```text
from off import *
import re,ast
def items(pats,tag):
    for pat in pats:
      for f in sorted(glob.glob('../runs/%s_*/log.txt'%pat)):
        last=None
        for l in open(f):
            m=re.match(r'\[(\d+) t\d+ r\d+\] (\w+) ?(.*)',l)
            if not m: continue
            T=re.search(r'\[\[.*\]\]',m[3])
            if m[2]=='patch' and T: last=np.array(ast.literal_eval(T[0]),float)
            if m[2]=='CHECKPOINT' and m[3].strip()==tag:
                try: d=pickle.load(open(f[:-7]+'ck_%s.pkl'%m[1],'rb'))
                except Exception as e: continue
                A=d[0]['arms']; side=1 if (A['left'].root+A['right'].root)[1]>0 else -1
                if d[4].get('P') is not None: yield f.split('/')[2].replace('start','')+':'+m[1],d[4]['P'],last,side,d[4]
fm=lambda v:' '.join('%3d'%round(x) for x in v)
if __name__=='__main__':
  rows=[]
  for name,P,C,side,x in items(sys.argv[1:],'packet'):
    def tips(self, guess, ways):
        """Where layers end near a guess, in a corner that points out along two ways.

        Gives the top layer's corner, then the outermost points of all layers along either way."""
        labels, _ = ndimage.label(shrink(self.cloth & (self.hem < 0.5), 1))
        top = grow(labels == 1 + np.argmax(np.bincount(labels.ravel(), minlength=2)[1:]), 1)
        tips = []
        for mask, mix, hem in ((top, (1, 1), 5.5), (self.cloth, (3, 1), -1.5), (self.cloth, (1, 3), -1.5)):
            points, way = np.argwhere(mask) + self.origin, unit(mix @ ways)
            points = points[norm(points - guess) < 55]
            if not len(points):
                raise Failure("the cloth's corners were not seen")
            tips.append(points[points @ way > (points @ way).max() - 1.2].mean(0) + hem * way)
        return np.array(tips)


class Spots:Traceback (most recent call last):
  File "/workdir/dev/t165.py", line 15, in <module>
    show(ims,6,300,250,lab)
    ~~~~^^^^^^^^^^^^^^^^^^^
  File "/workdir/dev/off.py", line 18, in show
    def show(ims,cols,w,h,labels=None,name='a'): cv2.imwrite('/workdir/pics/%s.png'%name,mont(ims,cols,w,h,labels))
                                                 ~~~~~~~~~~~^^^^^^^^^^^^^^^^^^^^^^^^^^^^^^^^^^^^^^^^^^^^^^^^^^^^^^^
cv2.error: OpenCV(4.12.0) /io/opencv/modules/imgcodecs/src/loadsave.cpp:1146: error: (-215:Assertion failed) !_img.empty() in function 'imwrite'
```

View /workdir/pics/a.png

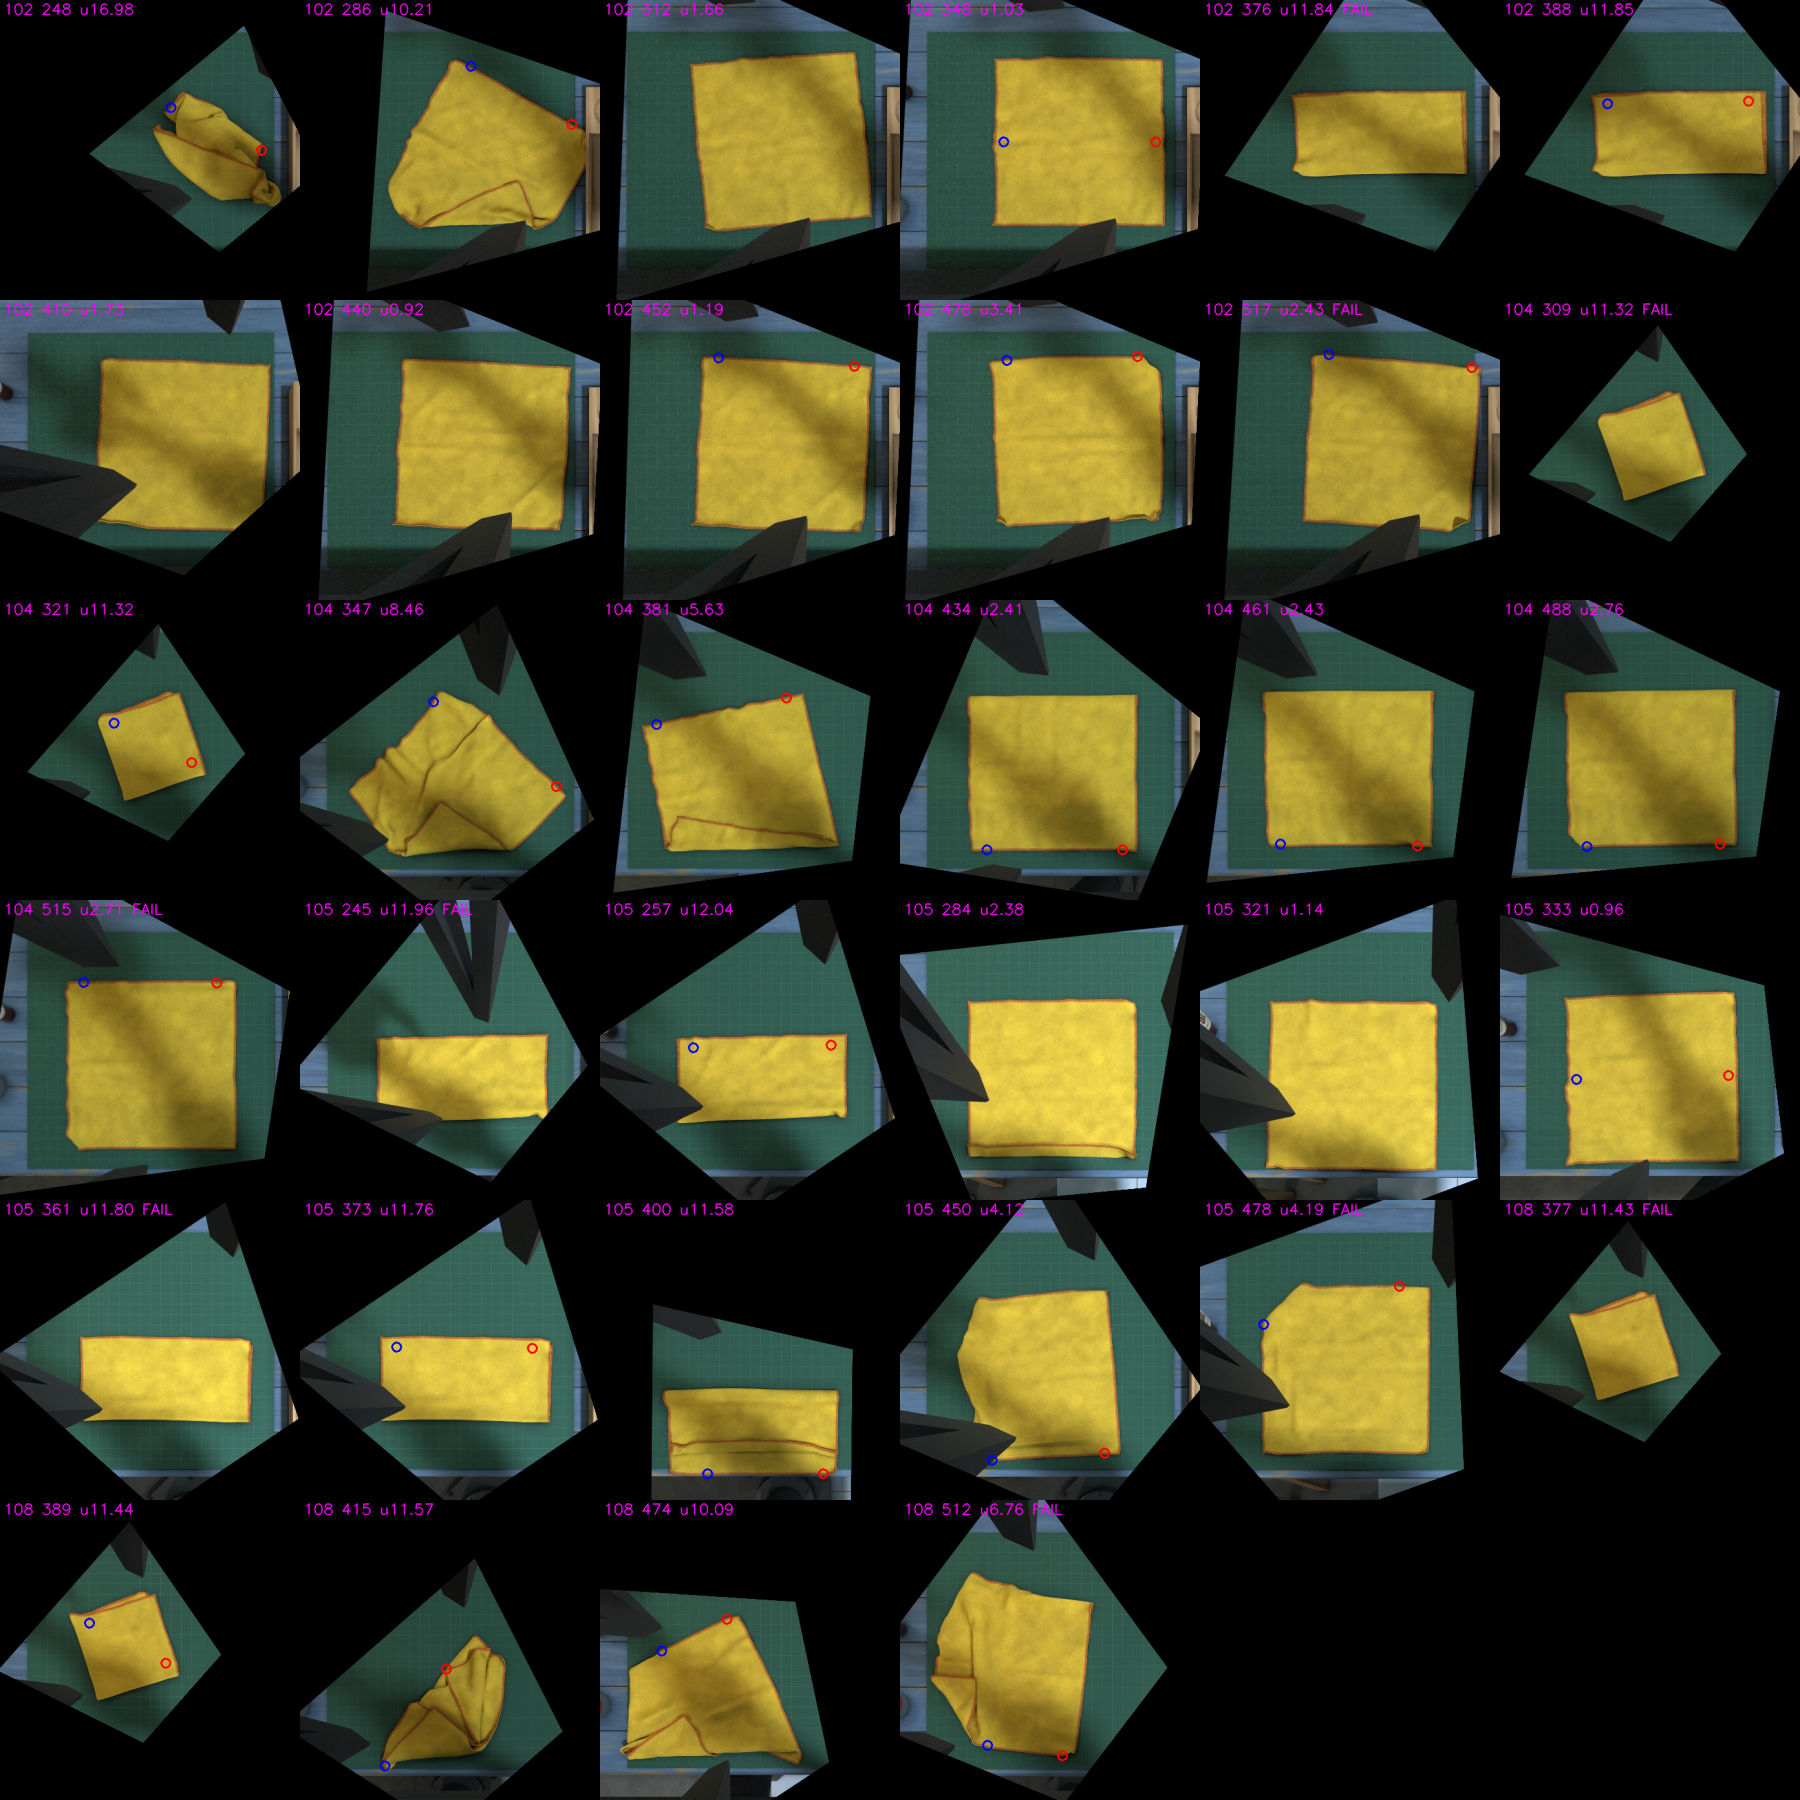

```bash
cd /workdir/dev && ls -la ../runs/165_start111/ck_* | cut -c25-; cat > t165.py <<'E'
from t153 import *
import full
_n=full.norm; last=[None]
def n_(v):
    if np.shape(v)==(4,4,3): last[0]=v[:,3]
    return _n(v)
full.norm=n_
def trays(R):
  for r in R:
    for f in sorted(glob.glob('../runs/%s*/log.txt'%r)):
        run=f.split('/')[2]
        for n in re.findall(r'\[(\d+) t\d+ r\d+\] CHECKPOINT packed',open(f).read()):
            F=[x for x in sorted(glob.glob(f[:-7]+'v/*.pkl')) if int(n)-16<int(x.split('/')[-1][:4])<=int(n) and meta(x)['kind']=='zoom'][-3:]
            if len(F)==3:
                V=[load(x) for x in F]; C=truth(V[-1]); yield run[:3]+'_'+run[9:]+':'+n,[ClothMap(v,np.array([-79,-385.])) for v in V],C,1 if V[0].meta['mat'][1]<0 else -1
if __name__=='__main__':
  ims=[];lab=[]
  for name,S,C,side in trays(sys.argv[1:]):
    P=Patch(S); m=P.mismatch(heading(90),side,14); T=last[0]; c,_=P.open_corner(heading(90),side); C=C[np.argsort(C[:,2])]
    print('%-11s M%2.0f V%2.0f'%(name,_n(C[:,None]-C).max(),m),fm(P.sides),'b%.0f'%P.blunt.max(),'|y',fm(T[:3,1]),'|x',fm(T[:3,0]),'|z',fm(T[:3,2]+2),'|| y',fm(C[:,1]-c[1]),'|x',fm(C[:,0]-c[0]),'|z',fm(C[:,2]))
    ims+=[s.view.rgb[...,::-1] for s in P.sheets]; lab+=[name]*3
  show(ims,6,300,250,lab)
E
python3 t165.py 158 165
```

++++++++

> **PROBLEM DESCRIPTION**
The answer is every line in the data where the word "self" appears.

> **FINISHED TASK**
    def tips(self, guess, ways):
        labels, _ = ndimage.label(shrink(self.cloth & (self.hem < 0.5), 1))
        for mask, mix, hem in ((top, (1, 1), 5.5), (self.cloth, (3, 1), -1.5), (self.cloth, (1, 3), -1.5)):
            points, way = np.argwhere(mask) + self.origin, unit(mix @ ways)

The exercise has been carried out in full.